There is a new website up dedicated to the life and work of Jean Vanier, founder of the international community of L’Arche, a global federation of homes and workspaces where adults with intellectual disabilities and assistants try to live in prayerful and mundane communion with one another. They are messy, beautiful communities where authenticity, tenderness and time-lost-at-table are cherished above all. The care and patience demanded to live in a L’Arche home creates a good deal of frustration and the feeling of being worn out, often. Yet, these acts can also give themselves over to this searing self-discovery of one’s capacity for gentleness and the deep joy of being in the presence of another. I always remember the bewilderment on the face of a 19-year old German assistant when she described to me about just how much time she spent preparing for and then eating at the table in her first week at L’Arche, and then I remember the inner flicker of her eye a few months later as she shuffled over, arms a-tangle with a core member to cut some rosemary branches and petunias for dinner. And I think that walk from bewilderment to the inner-flickering of the slow act of being with the little of the earth is L’Arche at its best.

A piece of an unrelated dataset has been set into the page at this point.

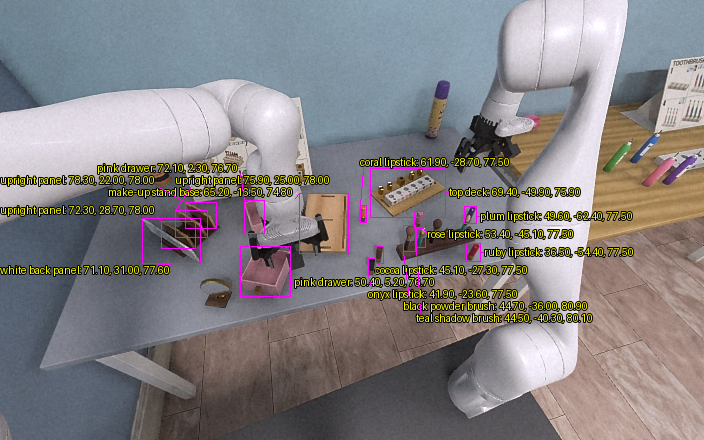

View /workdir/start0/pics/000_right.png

The website tries to get at some of this, hoping, explicitly, to make Jean Vanier’s witness to communion-across-difference more public, and articulate it, as Jean has attempted himself, as a political source of peace. Jean’s “politics of gentleness” as Stanley Hauerwas has put it.
For those who love L’Arche and Jean Vanier, the website is a delight and gives an excuse to reflect on what a politics of gentleness could really mean. There are glimpses on the site. The quotes about Jean Vanier from Romeo Dallaire, for example, the Canadian Lt. General famous for doing the best he could with a token UN force to shield Tutsis from the genocide slaughter of Rwanda in 1994, evoke the darkest sides of political structures which prize competition rather than slow-little-being as their motor of existence. The hope against this darkness, then, is in the work of listening to the weak as teachers; filling the relationships of our polities with reconciled understandings of our fragilities; living broken bodies and souls as an experience of growth and goodness. These global hopes of Jean remain in the realm of the prophetic, but when the words start feeling a bit too airy, start clicking on some of the photos, read some of the tags and the hopes of more German kids carrying rosemary, and all the global peace-flickering that goes with it, doesn’t seem so impossible.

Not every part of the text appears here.